Ao mesmo tempo, alertamos – por mais óbvio que pareça – que a recuperação, se verdadeira, é extraordinariamente modesta comparada às perdas ocorridas desde fevereiro. Houve destruição, segundo nossas estimativas, de cerca de 14 milhões de empregos, enquanto a taxa de “desemprego sombra” praticamente dobrou.

Isso indica que, por qualquer medida razoável, apesar dos sinais de recuperação ao longo do terceiro trimestre, o hiato do produto, capturado por medidas de folga no mercado de trabalho, continua muito negativo.

Outra medida mais ampla de folga nesse mercado, que leva em consideração a força de trabalho potencial (pessoas que não buscaram emprego, mas estariam disponíveis para trabalhar), os desalentados, e os que trabalham menos do que gostariam, permanece perto de 30%, ante 23% no início do ano. Da mesma forma, mesmo com dados do Caged sugerindo o contrário, o IBGE ainda não captou sinais de vida no mercado de trabalho formal.
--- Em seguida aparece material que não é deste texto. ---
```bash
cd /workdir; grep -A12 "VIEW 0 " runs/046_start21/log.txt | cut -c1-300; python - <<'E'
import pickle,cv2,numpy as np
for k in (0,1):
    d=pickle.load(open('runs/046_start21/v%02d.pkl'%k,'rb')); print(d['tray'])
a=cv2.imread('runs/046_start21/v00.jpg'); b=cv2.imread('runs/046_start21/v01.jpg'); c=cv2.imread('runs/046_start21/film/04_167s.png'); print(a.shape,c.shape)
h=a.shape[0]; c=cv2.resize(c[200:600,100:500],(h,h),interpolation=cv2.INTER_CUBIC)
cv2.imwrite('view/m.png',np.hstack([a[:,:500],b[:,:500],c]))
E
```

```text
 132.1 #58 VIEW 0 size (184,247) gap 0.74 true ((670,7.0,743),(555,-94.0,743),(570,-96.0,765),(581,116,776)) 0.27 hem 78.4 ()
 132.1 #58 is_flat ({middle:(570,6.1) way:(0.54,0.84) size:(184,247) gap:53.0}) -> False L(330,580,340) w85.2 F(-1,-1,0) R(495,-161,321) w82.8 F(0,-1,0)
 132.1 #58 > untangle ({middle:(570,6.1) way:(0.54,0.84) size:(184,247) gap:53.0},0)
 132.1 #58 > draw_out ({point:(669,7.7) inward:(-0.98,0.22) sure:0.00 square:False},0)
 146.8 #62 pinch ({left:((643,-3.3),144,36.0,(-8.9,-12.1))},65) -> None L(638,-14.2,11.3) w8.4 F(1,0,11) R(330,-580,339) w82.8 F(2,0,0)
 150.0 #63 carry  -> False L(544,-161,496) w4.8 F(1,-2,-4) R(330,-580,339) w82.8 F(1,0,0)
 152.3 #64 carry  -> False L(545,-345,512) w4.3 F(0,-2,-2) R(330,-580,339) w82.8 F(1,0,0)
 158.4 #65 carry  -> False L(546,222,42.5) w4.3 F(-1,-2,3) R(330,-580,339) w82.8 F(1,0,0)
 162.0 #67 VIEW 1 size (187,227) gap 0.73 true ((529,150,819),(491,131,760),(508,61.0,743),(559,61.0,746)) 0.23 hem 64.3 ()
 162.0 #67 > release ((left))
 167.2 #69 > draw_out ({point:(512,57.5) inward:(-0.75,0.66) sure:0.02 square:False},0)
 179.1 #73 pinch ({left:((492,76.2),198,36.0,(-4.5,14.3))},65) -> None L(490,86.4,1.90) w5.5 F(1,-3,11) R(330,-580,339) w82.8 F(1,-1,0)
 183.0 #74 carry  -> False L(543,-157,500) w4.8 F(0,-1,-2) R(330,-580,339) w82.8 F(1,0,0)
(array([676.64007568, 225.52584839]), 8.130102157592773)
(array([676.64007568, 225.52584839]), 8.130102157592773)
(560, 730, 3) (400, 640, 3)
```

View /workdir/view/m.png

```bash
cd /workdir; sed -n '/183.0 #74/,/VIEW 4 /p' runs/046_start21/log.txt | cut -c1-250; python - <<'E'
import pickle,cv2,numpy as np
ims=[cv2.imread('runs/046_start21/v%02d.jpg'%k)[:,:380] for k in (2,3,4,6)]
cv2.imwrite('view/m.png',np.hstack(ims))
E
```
Em suma, o mercado de trabalho pode mesmo ter atingido o fundo do poço em julho, mas não devemos perder de vista a devastação observada nos últimos seis meses, muito menos o tamanho do hiato negativo do produto a ela associado. Assim, enquanto as expectativas de inflação permanecerem controladas, o risco de retomada da inflação permanecerá pequeno, apesar do forte soluço no final deste ano.

Dito isso, se a deterioração fiscal chegar a um ponto em que percamos o controle das expectativas de inflação, nem o hiato negativo haverá de segurar a inflação, como ficou claro no período 2015-16.

Ainda não chegamos lá, mas temos nos esforçado um bocado.